Fundamental Algorithms

  • Much Better Initial Guesses: Gaussian 03 uses the Harris functional for generating initial guesses. This functional [59] is a non-iterative approximation to DFT, and it produces initial guesses which are better than those produced by Gaussian 98: for example, there are modest improvements for organic systems but very substantial improvements for compounds containing metals.

  • New SCF Convergence Algorithm: The default SCF algorithm now uses a combination of two Direct Inversion in the Iterative Subspace (DIIS) extrapolation methods EDIIS and CDIIS. EDIIS [58] uses energies for extrapolation, and it dominates the early iterations of the SCF convergence process. CDIIS, which performs extrapolation based on the commutators of the Fock and density matrices, handles the latter phases of SCF convergence. This new algorithm is very reliable, and previously troublesome SCF convergence cases now almost always converge with the default algorithm. For the few remaining pathological convergence cases, Gaussian 03 offers Fermi broadening and damping in combination with CDIIS (including automatic level shifting).

  • Density Fitting for Pure DFT Calculations: Gaussian 03 provides the density fitting approximation [60,61] for pure DFT calculations. This approach expands the density in a set of atom-centered functions when computing the Coulomb interaction instead of computing all of the two-electron integrals. It provides significant performance gains for pure DFT calculations on medium sized systems too small to take advantage of the linear scaling algorithms without a significant degradation in accuracy.
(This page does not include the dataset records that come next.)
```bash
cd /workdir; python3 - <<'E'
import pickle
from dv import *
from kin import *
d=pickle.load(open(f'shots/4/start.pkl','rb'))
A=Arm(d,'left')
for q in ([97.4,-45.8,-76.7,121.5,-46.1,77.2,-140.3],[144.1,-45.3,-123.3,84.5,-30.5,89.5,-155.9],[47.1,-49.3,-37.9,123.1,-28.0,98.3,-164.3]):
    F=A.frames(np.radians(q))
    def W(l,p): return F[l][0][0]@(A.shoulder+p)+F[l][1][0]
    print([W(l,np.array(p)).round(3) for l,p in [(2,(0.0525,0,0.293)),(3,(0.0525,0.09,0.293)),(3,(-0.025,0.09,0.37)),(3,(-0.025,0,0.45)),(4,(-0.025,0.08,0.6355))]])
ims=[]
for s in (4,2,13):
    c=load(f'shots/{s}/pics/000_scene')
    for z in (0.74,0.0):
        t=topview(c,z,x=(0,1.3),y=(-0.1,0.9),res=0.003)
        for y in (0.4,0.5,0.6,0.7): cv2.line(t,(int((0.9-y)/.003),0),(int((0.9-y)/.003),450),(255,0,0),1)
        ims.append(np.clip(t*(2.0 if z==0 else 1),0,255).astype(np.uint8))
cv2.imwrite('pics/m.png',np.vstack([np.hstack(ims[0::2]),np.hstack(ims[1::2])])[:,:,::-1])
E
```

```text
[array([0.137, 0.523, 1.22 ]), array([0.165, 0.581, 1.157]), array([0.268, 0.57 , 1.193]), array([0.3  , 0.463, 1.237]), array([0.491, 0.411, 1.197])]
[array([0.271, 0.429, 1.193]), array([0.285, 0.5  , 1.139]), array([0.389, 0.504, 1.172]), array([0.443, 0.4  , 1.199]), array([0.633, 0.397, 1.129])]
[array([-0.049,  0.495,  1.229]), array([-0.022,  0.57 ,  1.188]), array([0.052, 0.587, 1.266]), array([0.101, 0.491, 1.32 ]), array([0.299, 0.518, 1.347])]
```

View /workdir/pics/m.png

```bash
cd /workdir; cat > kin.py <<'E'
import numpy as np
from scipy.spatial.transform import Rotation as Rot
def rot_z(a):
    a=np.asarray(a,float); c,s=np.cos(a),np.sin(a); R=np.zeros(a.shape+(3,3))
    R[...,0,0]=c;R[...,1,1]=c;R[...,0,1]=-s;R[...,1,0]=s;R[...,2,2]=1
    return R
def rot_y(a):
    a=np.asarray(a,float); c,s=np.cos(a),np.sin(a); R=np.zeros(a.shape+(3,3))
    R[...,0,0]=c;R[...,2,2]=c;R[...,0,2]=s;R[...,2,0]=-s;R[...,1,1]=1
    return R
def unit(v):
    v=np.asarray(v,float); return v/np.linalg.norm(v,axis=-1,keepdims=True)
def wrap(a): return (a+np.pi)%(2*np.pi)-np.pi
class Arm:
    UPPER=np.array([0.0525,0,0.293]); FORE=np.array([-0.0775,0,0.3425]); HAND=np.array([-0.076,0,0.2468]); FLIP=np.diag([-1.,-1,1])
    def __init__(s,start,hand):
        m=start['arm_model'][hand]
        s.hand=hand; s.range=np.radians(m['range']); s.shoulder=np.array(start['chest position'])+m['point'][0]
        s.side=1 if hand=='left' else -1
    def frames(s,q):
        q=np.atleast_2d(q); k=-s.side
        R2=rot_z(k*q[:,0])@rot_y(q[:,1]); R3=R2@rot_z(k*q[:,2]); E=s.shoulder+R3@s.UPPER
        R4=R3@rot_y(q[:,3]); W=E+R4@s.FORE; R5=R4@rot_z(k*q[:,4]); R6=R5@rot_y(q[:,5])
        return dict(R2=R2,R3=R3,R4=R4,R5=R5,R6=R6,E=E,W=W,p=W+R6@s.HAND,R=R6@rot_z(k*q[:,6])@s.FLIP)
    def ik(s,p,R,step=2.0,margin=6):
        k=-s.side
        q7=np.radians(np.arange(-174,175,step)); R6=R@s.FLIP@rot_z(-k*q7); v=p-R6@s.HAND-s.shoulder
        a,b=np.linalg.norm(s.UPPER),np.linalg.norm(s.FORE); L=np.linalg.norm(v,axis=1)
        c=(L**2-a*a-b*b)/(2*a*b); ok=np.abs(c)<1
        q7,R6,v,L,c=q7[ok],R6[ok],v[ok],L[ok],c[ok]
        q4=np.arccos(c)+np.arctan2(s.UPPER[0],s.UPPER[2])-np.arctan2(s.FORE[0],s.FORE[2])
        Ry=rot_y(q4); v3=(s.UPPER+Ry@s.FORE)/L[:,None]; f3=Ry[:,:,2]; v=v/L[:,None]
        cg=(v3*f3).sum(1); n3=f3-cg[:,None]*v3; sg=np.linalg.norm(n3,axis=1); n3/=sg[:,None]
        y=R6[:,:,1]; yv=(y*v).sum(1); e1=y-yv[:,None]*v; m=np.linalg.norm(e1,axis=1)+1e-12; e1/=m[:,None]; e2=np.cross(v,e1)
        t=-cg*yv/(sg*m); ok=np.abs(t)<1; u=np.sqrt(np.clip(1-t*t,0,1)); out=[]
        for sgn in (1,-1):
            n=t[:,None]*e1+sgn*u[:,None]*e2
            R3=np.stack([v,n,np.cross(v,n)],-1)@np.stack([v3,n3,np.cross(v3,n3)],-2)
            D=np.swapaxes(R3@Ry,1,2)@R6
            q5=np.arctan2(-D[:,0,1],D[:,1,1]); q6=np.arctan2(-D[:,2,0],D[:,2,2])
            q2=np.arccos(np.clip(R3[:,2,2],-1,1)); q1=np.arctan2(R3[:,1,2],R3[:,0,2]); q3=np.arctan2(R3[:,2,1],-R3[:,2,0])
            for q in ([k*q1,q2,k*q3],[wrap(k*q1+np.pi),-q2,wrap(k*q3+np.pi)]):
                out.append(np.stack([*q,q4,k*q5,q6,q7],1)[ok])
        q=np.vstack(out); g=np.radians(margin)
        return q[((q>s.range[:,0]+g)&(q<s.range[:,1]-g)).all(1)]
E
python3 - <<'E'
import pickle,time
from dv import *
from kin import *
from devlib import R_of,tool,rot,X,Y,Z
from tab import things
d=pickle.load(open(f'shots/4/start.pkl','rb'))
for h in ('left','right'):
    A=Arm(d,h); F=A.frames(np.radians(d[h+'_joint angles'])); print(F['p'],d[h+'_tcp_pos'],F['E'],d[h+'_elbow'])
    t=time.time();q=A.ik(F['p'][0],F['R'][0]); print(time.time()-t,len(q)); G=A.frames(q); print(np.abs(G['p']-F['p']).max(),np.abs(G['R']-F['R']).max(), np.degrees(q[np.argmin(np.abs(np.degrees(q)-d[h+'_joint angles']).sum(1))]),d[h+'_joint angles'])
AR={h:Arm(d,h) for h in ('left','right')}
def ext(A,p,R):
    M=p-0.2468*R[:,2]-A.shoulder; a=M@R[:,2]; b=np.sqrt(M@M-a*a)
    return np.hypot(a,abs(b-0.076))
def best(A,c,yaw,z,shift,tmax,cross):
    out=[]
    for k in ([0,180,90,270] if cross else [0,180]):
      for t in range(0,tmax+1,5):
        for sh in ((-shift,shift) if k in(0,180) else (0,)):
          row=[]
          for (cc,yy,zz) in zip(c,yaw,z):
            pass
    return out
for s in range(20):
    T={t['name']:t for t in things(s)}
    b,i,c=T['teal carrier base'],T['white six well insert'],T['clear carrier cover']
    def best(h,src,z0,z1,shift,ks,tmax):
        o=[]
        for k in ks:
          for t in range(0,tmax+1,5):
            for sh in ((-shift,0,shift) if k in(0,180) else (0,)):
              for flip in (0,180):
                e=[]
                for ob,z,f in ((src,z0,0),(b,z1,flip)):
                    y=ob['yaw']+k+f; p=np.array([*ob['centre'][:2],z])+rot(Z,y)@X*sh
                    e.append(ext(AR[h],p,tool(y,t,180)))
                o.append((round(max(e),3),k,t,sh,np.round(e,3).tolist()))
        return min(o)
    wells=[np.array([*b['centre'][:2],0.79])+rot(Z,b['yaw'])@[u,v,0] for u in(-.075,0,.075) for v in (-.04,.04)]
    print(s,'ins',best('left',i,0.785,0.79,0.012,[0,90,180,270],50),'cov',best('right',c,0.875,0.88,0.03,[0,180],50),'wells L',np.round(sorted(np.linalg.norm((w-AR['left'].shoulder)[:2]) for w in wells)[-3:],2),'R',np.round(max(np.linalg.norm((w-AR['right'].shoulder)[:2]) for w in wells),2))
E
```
Gaussian 03 can generate an appropriate fitting basis automatically from the AO basis, or you may select one of the built-in fitting sets.

  • Faster and Automated FMM: The fast multipole method (FMM) in Gaussian 98 allowed the computational cost for large DFT calculations to scale linearly with system size. In Gaussian 03, improvements to these algorithms [57] means that their performance gains can be realized for systems of more modest size as well (~100 atoms for pure DFT calculations and ~150 atoms with hybrid functionals). In addition, this feature is now fully automated: the program invokes FMM automatically when appropriate.

  • Coulomb Engine: Gaussian 03 incorporates a faster algorithm for the Coulomb operator for pure DFT calculations. The Coulomb engine produces the exact Coulomb matrix without explicitly forming four center two electron integrals. This substantially reduces the CPU time for the Coulomb problem in pure DFT calculations.

  • O(N) Exact Exchange: A new algorithm for Hartree-Fock and DFT calculations using hybrid functionals implements screening of the exact exchange contribution via the density matrix to eliminate the many zero value terms [62]. This technique results in a linear computational cost for these methods without accuracy loss.

Additional Features

  • Additional DFT Functionals:

    • OPTX exchange functional [69].

    • PBE [70-71] and B95 [72] correlation functionals.

    • VSXC [73], HCTH [74] pure functionals,

    • B1 [72] and variations, B98 [75, 83], B97-1 [76], B97-2 [77], and PBE1PBE [71] hybrid functionals.

  • High Accuracy Energy Methods:

    • G3 and variations [78,79].

    • The W1 method of Jan Martin [80-81], modified slightly to use the UCCSD method rather than ROCCSD for open shell systems (this method is denoted W1U). Gaussian 03 also includes the related W1BD method, which substitutes the BD method for coupled cluster [84]. This method is both more expensive and more accurate than CBS-QB3 and G3.

  • Douglas-Kroll-Hess scalar relativistic Hamiltonian: This feature allows all electron calculations for heavier atoms (first and second transition rows) when ECPs are not accurate enough [63-66]. For an overview, see [67-68]

  • Gaussian 03 also includes the very large universal Gaussian basis set of de Castro, Jorge and coworkers [82], which approaches the basis set limit.